—Voy a ser psiquiatra. Joan hablaba con su acostumbrado entusiasmo. Estábamos tomando sidra de manzana en el salón de Belsize. —¡Oh! —dije secamente—, eso está bien. —He tenido una larga conversación con la doctora Quinn y ella cree que es perfectamente posible. La doctora Quinn era la psiquiatra de Joan, una dama soltera, brillante y perspicaz, y yo pensaba con frecuencia que si me hubieran asignado a la doctora Quinn, todavía estaría en Caplan, o con mayor posibilidad, en Wymark. La doctora Quinn tenía una abstracta cualidad que atraía a Joan, pero que a mí me daba escalofríos polares. Joan continuó charlando acerca de Egos y Ellos, y yo me puse a pensar en otra cosa, en el paquete marrón sin deshacer que estaba en mi último cajón. Yo nunca hablaba de Egos ni de Ellos con la doctora Nolan. No sabía acerca de qué hablaba realmente. —... voy a vivir afuera ahora. Sintonicé a Joan entonces.
—¿Dónde? —pregunté, tratando de ocultar mi envidia. La doctora había dicho que mi universidad me volvería a aceptar para el segundo semestre, bajo su recomendación y con la beca de Philomena Guinea, pero como los doctores habían prohibido que viviera con mi madre en el ínterin, permanecería en el sanatorio hasta que comenzaran las clases de invierno.
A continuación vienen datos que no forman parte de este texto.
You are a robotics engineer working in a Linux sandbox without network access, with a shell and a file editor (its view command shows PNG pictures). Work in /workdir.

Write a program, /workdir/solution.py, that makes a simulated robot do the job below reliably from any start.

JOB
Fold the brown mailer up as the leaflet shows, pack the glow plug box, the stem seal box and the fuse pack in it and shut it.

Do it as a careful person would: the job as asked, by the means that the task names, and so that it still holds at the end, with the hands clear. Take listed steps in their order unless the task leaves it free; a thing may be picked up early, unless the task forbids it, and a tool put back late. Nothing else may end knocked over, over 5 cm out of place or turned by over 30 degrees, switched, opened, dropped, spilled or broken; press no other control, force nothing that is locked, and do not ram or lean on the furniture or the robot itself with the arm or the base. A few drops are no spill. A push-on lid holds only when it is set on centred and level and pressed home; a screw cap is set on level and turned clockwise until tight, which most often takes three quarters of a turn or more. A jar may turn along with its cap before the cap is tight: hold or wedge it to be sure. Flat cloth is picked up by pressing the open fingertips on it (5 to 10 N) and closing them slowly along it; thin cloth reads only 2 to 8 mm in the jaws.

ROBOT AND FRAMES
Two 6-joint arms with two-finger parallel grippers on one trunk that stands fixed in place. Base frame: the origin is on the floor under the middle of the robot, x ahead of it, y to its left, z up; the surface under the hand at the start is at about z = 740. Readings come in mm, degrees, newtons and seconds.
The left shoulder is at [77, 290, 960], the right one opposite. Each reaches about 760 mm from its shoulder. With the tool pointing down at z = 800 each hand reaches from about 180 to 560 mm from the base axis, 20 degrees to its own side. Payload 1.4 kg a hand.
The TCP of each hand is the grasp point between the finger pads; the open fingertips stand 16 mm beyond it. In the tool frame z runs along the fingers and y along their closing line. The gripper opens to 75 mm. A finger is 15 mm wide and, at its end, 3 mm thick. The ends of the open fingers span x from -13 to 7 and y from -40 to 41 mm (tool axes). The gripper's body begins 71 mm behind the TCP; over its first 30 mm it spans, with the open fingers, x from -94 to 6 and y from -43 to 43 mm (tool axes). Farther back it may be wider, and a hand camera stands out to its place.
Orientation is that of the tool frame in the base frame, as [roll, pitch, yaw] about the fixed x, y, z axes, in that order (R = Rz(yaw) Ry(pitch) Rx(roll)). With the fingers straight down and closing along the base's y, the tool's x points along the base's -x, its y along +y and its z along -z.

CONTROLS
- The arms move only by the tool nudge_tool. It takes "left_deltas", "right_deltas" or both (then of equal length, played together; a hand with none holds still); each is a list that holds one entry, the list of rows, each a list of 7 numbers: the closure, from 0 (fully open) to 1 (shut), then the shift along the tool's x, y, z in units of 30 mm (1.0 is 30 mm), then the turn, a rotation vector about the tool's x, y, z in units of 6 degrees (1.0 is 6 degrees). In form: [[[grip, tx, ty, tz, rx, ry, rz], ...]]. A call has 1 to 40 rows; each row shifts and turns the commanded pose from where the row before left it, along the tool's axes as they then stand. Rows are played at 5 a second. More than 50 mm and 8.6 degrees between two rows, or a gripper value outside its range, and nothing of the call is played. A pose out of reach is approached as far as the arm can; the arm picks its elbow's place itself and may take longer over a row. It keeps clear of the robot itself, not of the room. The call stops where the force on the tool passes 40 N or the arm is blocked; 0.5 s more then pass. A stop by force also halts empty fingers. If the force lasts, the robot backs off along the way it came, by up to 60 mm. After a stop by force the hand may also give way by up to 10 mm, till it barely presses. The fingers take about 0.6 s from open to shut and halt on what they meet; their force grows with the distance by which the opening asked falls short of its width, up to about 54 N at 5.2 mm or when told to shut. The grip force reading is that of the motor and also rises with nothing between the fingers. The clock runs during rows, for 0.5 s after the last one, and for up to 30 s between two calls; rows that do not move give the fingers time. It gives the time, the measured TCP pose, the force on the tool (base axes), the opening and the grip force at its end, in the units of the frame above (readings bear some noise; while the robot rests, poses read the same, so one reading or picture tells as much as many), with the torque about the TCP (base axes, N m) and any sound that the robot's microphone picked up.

Aun así, me parecía injusto que Joan fuera la primera en atravesar las puertas. —¿Dónde?
—insistí—. No te van a dejar vivir por tu cuenta, ¿verdad? A Joan le habían vuelto a conceder el privilegio de ir al pueblo apenas esa semana. —Oh, no, por supuesto que no. Voy a vivir en Cambridge con la enfermera Kennedy. Su compañera de habitación acaba de casarse y necesita alguien con quien compartir el apartamento. —Salud. Levanté mi vaso de sidra y brindamos. A pesar de mis profundas reservas, pensé que siempre recordaría a Joan como un tesoro. Era como si hubiéramos sido reunidas a la fuerza por alguna abrumadora circunstancia parecida a la guerra o a una plaga, y hubiéramos compartido un mundo propio. —¿Cuándo te vas? —El primero de mes. —¡Qué bien! Joan se puso ansiosa. —Vendrás a visitarme, ¿verdad, Esther? —Por supuesto. Pero pensé: «No es probable.»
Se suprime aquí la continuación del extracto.